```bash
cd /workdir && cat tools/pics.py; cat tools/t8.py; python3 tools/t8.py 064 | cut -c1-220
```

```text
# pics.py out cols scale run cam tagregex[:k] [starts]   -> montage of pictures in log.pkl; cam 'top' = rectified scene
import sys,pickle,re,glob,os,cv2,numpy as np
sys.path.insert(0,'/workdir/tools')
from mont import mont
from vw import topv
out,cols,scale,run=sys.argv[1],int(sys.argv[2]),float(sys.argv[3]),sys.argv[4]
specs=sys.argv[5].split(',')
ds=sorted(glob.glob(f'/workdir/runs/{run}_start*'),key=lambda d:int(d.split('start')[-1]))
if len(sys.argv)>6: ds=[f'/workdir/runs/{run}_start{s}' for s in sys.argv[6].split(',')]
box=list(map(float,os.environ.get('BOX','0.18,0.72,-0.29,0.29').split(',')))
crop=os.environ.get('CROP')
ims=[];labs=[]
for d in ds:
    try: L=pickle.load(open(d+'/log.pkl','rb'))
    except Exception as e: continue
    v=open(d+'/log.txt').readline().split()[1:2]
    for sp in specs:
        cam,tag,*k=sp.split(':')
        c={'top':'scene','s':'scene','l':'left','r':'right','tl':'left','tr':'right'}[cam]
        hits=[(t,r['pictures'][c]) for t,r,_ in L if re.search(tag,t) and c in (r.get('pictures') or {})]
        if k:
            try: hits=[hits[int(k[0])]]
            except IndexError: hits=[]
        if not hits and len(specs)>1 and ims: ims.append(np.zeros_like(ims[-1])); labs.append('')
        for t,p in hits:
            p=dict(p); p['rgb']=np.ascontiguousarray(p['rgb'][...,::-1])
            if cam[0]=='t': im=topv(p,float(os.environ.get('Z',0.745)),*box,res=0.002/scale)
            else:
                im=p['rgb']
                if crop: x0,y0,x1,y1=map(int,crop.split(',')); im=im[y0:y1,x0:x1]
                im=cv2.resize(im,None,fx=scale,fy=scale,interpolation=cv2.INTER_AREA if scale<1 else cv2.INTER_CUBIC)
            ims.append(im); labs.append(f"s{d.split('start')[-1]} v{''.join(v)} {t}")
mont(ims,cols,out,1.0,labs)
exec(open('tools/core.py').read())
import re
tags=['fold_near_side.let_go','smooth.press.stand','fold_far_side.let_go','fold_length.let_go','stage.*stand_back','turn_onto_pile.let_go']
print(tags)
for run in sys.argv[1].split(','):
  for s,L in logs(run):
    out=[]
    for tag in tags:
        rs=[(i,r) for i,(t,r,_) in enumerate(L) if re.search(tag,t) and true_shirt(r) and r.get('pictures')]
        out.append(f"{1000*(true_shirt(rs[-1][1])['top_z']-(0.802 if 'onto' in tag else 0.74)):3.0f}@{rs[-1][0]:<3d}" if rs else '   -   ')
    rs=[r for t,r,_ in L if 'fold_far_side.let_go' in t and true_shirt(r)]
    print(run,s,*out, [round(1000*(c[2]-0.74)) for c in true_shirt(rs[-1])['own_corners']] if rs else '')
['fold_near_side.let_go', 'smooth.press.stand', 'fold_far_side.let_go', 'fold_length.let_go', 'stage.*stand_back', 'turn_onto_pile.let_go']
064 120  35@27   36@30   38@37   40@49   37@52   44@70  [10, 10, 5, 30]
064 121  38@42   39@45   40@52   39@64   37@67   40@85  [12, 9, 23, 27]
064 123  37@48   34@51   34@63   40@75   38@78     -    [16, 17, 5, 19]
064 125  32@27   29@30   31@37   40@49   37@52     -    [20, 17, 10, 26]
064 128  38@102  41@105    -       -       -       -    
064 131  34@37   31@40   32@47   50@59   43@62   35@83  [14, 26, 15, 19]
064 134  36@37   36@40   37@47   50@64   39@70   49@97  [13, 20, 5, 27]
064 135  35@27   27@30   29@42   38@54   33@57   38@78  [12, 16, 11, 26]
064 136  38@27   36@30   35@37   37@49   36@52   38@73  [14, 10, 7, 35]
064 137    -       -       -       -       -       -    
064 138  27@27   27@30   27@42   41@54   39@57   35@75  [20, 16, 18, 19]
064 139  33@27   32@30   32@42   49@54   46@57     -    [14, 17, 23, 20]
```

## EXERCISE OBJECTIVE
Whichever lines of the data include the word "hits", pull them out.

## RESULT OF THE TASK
        hits=[(t,r['pictures'][c]) for t,r,_ in L if re.search(tag,t) and c in (r.get('pictures') or {})]
            try: hits=[hits[int(k[0])]]
            except IndexError: hits=[]
        if not hits and len(specs)>1 and ims: ims.append(np.zeros_like(ims[-1])); labs.append('')
        for t,p in hits:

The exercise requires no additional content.